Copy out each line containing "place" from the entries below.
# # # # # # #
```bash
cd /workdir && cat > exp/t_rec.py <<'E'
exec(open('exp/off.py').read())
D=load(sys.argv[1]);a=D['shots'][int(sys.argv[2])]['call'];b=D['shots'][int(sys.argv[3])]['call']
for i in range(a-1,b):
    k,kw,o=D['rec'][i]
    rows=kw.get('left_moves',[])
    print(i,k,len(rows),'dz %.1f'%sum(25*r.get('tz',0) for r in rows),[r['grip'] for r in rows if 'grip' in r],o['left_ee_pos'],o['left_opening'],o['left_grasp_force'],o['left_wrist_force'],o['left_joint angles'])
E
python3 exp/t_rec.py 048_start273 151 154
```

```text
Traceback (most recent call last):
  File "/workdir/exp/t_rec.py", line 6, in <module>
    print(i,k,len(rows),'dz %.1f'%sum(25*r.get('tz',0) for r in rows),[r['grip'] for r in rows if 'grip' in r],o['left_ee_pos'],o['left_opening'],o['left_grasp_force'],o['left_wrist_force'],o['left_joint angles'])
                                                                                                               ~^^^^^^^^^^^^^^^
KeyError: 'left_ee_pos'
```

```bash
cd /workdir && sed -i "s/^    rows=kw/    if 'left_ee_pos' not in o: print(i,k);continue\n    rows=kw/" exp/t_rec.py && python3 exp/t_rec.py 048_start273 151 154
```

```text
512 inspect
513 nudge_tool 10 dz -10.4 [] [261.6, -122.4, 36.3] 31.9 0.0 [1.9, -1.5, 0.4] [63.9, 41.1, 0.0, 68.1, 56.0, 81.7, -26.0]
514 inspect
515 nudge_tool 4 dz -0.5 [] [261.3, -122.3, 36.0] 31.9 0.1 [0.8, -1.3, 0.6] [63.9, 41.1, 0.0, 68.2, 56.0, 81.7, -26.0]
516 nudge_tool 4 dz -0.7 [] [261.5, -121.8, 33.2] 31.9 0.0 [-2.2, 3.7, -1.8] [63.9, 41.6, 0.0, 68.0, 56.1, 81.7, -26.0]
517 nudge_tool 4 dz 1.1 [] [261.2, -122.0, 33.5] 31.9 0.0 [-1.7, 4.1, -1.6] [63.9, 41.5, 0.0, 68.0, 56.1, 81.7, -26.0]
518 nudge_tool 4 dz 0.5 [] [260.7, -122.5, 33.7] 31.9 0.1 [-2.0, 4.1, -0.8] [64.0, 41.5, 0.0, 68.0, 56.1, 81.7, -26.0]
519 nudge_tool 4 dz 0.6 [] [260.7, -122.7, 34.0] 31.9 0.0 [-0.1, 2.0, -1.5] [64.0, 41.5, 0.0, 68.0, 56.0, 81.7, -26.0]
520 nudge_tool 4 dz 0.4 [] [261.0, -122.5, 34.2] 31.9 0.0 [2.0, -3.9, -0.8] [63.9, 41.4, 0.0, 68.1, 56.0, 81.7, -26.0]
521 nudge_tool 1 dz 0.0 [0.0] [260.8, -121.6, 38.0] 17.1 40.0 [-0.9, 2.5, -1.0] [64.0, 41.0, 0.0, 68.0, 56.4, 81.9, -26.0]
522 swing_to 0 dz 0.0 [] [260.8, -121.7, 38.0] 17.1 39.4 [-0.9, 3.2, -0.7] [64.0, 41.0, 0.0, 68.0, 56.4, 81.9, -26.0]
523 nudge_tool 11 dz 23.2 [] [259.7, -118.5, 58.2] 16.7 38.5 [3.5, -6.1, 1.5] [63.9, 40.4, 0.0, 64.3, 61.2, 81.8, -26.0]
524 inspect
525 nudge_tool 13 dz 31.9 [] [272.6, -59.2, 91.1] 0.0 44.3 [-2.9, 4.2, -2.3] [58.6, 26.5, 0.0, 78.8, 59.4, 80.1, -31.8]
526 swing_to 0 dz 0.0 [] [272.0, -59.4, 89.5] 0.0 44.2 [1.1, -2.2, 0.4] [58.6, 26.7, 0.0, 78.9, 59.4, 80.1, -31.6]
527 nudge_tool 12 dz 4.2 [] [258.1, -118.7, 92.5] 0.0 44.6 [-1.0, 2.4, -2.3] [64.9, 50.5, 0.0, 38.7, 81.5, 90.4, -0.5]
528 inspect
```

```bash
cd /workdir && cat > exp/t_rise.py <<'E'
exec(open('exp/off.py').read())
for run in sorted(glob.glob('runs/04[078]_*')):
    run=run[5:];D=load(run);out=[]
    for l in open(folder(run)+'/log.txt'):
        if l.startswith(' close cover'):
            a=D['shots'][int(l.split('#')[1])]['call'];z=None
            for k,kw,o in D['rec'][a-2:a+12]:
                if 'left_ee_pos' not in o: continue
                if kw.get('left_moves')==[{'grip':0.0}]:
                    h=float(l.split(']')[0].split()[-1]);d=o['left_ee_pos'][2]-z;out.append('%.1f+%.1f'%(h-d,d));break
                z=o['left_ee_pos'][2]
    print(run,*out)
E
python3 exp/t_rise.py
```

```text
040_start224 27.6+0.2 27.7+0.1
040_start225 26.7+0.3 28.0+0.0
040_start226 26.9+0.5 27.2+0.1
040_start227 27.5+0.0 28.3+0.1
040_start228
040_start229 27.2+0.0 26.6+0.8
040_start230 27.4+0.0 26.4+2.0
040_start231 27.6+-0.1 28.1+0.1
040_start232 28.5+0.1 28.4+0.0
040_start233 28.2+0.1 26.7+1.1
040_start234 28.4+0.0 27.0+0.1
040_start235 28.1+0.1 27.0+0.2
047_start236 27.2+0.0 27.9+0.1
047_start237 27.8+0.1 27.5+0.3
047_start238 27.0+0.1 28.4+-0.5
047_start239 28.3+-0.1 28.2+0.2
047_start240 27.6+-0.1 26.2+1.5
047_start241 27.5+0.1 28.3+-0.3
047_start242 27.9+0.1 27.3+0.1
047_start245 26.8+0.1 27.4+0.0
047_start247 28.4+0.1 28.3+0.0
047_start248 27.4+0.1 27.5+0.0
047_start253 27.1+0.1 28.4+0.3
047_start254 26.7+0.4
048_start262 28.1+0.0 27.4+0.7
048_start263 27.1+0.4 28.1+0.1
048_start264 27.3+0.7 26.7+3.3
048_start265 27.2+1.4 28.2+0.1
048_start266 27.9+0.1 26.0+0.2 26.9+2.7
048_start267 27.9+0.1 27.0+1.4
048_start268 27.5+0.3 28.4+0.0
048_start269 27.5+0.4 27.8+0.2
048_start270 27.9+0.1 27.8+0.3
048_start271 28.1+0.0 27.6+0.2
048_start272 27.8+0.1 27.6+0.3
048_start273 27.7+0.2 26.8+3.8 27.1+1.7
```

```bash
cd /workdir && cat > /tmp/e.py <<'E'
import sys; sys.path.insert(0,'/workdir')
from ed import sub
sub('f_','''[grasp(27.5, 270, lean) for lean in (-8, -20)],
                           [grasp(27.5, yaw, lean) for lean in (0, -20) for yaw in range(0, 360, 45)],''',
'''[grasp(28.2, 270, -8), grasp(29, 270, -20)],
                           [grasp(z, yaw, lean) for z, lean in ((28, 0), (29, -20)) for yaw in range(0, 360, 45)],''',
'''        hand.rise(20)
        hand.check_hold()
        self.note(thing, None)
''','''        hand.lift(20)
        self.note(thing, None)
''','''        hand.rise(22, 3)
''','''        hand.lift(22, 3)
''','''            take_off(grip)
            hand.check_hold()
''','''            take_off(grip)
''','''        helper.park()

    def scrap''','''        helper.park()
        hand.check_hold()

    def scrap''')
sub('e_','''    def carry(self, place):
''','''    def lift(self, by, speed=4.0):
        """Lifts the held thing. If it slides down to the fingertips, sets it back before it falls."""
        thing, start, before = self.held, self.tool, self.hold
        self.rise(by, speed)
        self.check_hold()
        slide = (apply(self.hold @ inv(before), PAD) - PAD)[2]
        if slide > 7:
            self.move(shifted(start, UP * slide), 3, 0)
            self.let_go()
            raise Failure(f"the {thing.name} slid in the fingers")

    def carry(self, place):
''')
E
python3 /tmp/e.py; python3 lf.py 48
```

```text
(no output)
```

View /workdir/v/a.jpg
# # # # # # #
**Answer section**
sub('e_','''    def carry(self, place):
    def carry(self, place):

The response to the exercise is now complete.